USDJPY Positions for Massive Break Out, S&P 500 Staged Again for Breakdown

(MENAFN– DailyFX) S & P 500, Russell 2000, Dollar, USDJPY and GBPUSD Talking Points

  • The S & P 500 has moved down to a technical confluence of its 100-day moving average and neckline on a head-and-shoulders pattern around 4,345
  • Top fundamental drive has shifted from Evergrande to Fed-led monetary policy to the US debt ceiling – all issues for risk trends
  • Despite the US-focal risks, the Dollar has advanced to an 11 month high with a GBPUSD breakdown and USDJPY at the top of a multi-year range



Another High Profile Risk Reversal Threat

Though we have seen the market’s focus blur around the Evergrande troubles in China and even the more recent monetary policy headlines thin out, the markets have still been put under serious pressure for a risk reversal heading into Wednesday trade. It has been a while since we have seen politicking around the US debt ceiling take the reins on global sentiment, but that was certainly the case this past session. My preferred one-look measure for risk appetite – the S & P 500 – moved into a serious technical position this past session.
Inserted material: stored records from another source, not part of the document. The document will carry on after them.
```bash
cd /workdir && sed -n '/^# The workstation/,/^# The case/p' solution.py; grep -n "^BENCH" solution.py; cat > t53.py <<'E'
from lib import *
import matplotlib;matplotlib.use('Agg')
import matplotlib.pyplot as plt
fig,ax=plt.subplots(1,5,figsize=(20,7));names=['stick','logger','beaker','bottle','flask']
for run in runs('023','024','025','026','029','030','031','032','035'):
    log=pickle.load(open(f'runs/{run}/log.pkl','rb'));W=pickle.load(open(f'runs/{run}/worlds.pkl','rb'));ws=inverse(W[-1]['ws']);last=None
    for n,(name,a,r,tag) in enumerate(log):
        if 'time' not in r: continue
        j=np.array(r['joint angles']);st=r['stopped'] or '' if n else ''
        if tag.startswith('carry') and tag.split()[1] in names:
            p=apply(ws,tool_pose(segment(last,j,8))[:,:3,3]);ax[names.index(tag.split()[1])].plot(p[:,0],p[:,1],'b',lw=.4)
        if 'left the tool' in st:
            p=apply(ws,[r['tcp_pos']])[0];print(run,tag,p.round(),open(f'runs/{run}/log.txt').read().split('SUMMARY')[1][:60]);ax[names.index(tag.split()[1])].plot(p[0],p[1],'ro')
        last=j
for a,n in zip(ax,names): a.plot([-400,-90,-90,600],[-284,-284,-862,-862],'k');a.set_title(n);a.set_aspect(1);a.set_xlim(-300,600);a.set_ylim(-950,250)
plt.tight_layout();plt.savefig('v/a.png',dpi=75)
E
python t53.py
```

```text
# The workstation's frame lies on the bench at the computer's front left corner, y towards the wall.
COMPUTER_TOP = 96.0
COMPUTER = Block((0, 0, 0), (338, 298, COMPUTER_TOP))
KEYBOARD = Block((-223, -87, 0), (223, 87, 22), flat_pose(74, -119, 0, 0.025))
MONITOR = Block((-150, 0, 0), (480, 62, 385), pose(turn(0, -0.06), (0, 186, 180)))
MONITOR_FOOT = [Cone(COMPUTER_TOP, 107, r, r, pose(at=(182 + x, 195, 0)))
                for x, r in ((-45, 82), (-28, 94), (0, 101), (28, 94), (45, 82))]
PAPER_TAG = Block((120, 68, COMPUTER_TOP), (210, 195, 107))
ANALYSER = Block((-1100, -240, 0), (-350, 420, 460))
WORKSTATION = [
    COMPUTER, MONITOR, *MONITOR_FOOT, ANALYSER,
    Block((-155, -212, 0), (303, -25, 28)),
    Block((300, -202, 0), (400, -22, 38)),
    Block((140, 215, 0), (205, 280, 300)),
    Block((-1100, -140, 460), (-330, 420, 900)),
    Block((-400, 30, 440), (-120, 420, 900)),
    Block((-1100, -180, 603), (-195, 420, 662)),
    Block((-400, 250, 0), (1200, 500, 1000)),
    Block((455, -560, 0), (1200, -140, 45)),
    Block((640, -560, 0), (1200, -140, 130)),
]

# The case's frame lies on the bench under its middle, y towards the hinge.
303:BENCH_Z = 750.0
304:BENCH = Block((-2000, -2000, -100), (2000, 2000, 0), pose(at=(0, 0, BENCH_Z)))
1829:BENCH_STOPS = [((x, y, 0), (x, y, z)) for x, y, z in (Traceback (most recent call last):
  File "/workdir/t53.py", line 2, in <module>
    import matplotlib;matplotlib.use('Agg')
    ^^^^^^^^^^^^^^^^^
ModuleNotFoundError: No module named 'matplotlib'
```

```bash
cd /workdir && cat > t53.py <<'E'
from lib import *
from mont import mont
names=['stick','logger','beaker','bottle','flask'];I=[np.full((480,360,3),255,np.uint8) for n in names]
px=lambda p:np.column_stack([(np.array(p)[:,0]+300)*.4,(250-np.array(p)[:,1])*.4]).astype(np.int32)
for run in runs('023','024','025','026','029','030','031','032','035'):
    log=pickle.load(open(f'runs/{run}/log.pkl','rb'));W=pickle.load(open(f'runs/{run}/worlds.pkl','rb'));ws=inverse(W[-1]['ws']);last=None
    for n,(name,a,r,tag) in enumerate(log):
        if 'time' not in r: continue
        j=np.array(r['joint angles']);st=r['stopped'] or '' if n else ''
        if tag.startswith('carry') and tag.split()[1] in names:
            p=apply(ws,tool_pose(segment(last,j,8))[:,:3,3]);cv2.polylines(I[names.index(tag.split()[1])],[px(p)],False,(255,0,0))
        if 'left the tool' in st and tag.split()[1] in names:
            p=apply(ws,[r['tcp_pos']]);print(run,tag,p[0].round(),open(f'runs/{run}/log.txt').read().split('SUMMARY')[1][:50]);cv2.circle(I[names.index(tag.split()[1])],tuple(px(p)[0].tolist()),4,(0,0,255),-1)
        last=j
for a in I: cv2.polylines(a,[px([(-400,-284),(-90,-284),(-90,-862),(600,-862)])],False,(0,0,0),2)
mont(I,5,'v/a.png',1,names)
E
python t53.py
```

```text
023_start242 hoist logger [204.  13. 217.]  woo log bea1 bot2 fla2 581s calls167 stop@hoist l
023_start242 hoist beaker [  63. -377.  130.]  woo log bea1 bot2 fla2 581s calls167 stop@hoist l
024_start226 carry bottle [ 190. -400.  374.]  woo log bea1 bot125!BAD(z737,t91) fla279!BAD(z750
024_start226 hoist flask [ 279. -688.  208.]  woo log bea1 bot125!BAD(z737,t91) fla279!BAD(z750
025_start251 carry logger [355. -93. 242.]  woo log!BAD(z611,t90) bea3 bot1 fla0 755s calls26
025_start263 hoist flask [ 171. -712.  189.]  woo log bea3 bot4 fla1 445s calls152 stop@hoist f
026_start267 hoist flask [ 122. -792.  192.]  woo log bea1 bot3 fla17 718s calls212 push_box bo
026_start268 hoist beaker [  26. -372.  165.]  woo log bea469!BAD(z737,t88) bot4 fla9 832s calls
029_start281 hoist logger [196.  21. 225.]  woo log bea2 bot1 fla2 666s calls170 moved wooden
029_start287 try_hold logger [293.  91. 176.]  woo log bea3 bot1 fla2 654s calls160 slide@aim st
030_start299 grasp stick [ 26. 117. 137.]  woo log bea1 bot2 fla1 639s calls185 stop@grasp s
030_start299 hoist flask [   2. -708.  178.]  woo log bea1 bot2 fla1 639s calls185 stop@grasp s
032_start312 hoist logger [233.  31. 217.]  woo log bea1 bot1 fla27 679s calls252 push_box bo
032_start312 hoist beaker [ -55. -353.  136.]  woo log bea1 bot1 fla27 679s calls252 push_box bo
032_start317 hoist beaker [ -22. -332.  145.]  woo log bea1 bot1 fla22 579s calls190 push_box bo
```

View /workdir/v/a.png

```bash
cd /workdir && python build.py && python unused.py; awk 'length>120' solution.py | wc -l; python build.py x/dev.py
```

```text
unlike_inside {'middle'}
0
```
The index put in for its worst single-day slide (-2.0 percent) in over four months and in turn sidled up to an overlapping support. The 100-day moving average and a ‘neckline’ support on a head-and-shoulders pattern falls around 4,345. A zone of support may stretch down to the month’s previous swing low and midpoint of the past five-months’ range at 4,285, but the pressure is clear.

Chart of SPY S & P 500 ETF with Volume, 50 and 100-Day SMAs (Daily)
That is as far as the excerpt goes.